E261系「サフィール踊り子」は東京と伊豆を結ぶ観光特急列車で、251系「スーパービュー踊り子」に代わる新たなフラッグシップトレインとして2020年春のデビューを予定しています。グリーン車よりもさらに格上の「プレミアムグリーン車」や、麺料理を楽しむことができる「ヌードルバー」といった豪華な車内サービスが魅力的な車両です。
目次
1 編成
川崎重工業兵庫工場にて製造された「プレミアムグリーン車」を含む伊豆急下田方3両×2本も前日に出場しており、本日出場した東京方5両×2本と合わせて8両編成2本が組成され、編成番号はRS1・RS2編成となるようです。

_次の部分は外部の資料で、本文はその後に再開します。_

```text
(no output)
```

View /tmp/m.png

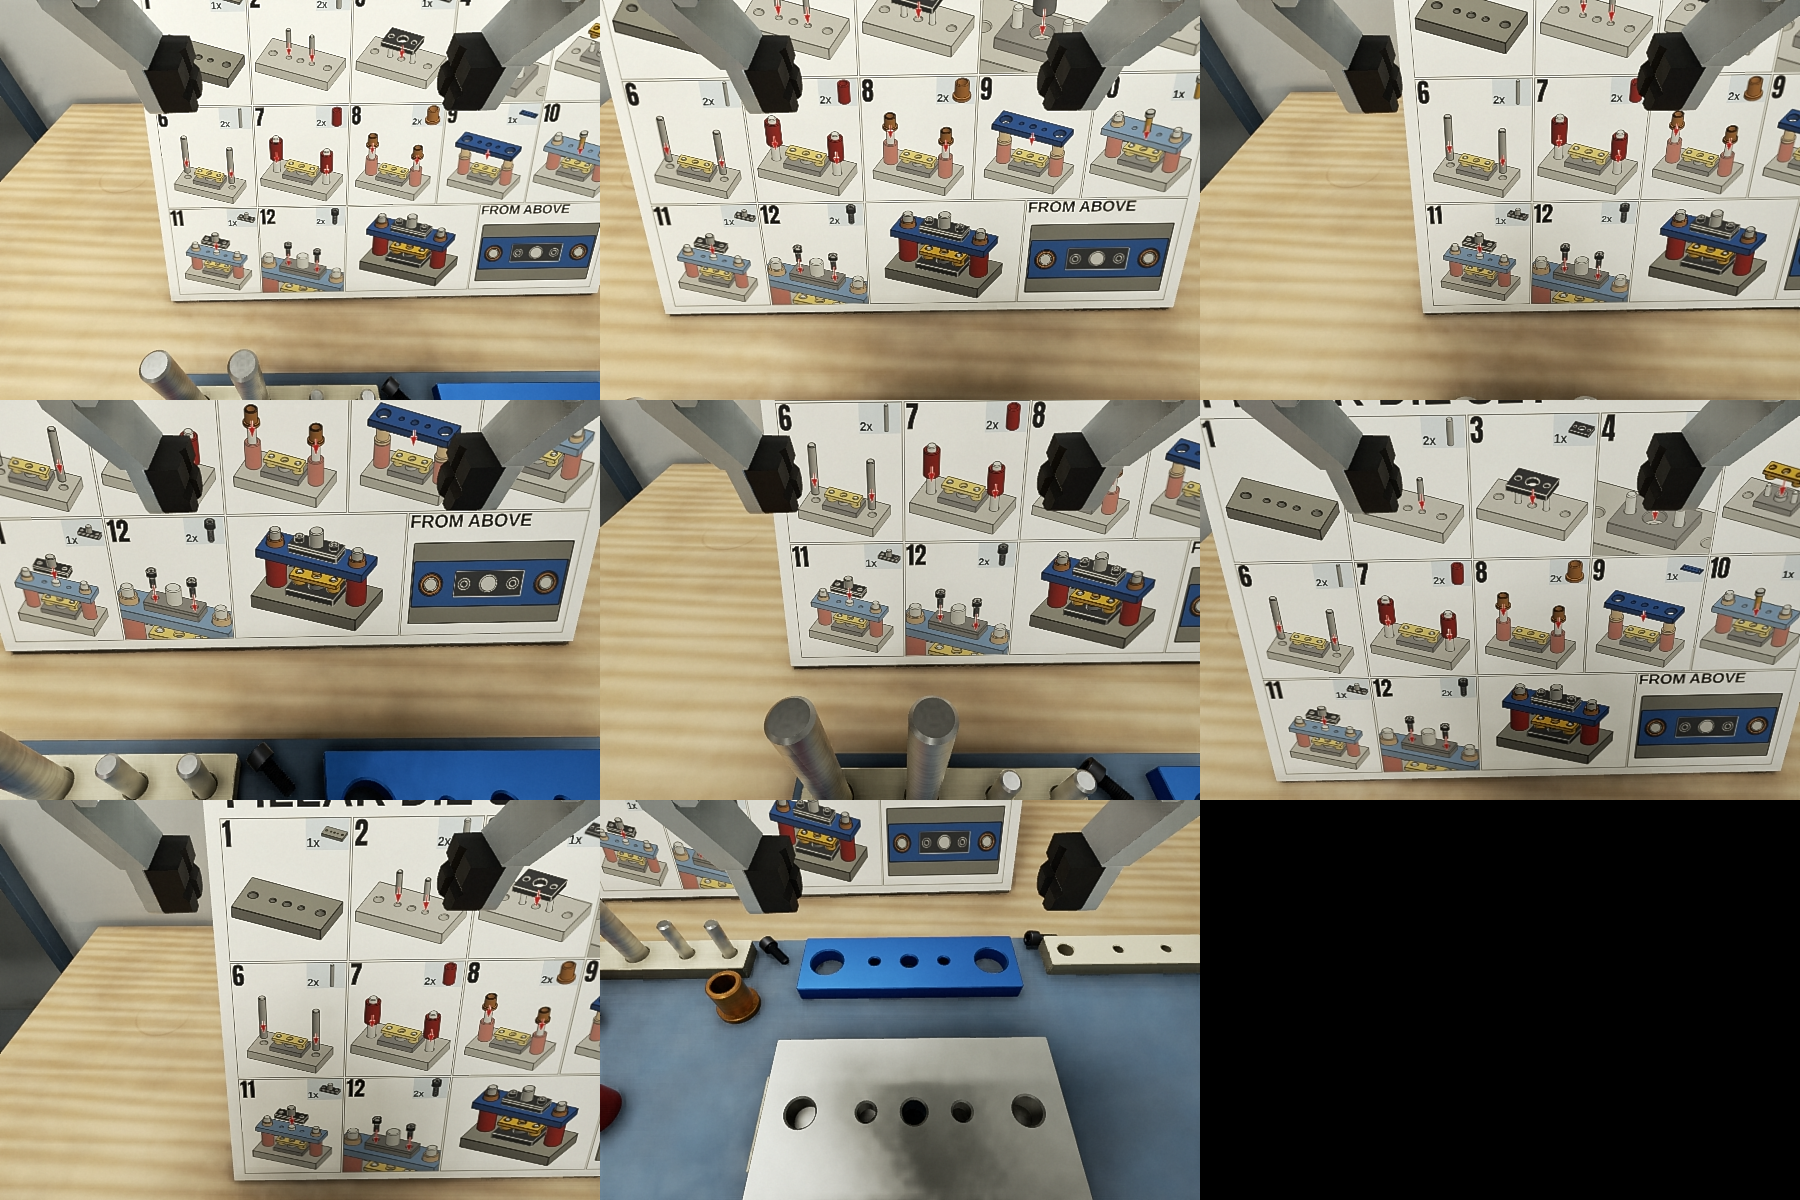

日立製造分5両の車両形式は、伊豆急下田方からサシE261+モロE261+モロE260+モロE261-200+クロE261となっていました。
(4号車)サシE261形
4号車のサシE261形「ヌードルバー」は、食堂車を意味するサシという形式が付けられました。海側には他の号車より1段高い側窓と天窓が並び相模湾の景色を一望できる造りとなっています。山側は大部分をキッチンが占めているため窓がほとんど無い特徴的な見た目です。
(5号車)モロE261形0番台
屋根上にパンタグラフを2基、床下に主制御装置・断流器などを搭載する電動車で、隣のモロE260形0番台とユニットを組んでいます。車内には車いす対応座席および大型トイレや多目的室を備えており、定員は編成中最も少ない14名です。
(6号車)モロE260形0番台
床下には主制御装置・蓄電池などを搭載する電動車で、隣のモロE261形0番台とユニットを組んでいます。定員は36名です。
(7号車)モロE261形200番台
他の車両とユニットを組まない電動車で、屋根上にパンタグラフを1基、床下に主制御装置・電動空気圧縮機などを搭載しています。定員は30名で、東京方車端部にトイレを備えています。
(8号車)クロE261形
東京方の先頭車で、屋根上に列車無線用アンテナ・WiMAX用アンテナを、床下に補助電源装置・統合型ATS車上装置(P型)・TASC(定位置停止装置)などを搭載しています。定員は24名です。
2 主要機器
2.1 主制御装置
E235系と同じく電動車1両ごとに主制御装置を搭載した独立M車方式となっており、日立製作所製のVVVFインバータが採用されています。外観は相模鉄道20000系や神戸市営地下鉄6000形に搭載されているハイブリッドSiC-VVVFに類似しています。
2.2 補助電源装置
補助電源装置の静止型インバータ(SIV)は、E235系量産先行車の一部でも採用されている東洋電機製造製SC106形だと思われます。
2.3 電動空気圧縮機
電動空気圧縮機(コンプレッサ)にはこちらもE235系と同じクノールブレムゼ製のオイルフリーレシプロ式が採用されています。
2.4 パンタグラフ
パンタグラフはE235系でも採用されている工進精工所製のPS33Hだと思われます。雪が積もりにくくするため枠組部分が丸いパイプになっているのが特徴です。パンタグラフ搭載部分は低屋根構造となっており、搭載車両の車番表記には中央本線の狭小トンネルに対応していることを示す◆マークが付けられています。
2.5 空調装置
天井が高い構造のため空調装置は屋根上ではなく床下に搭載されており、外観はE257系やE259系で採用されているAU302A形に酷似しています。
3 台車
台車はJR東日本の在来線電車で標準となっている軸梁式ボルスタレス台車で、日立製作所製のDT88(電動台車)・TR272(付随台車)を装着しています。乗り心地向上のため、ヨーダンパや軸ダンパに加えて全車両にフルアクティブサスペンションを装備しているそうです。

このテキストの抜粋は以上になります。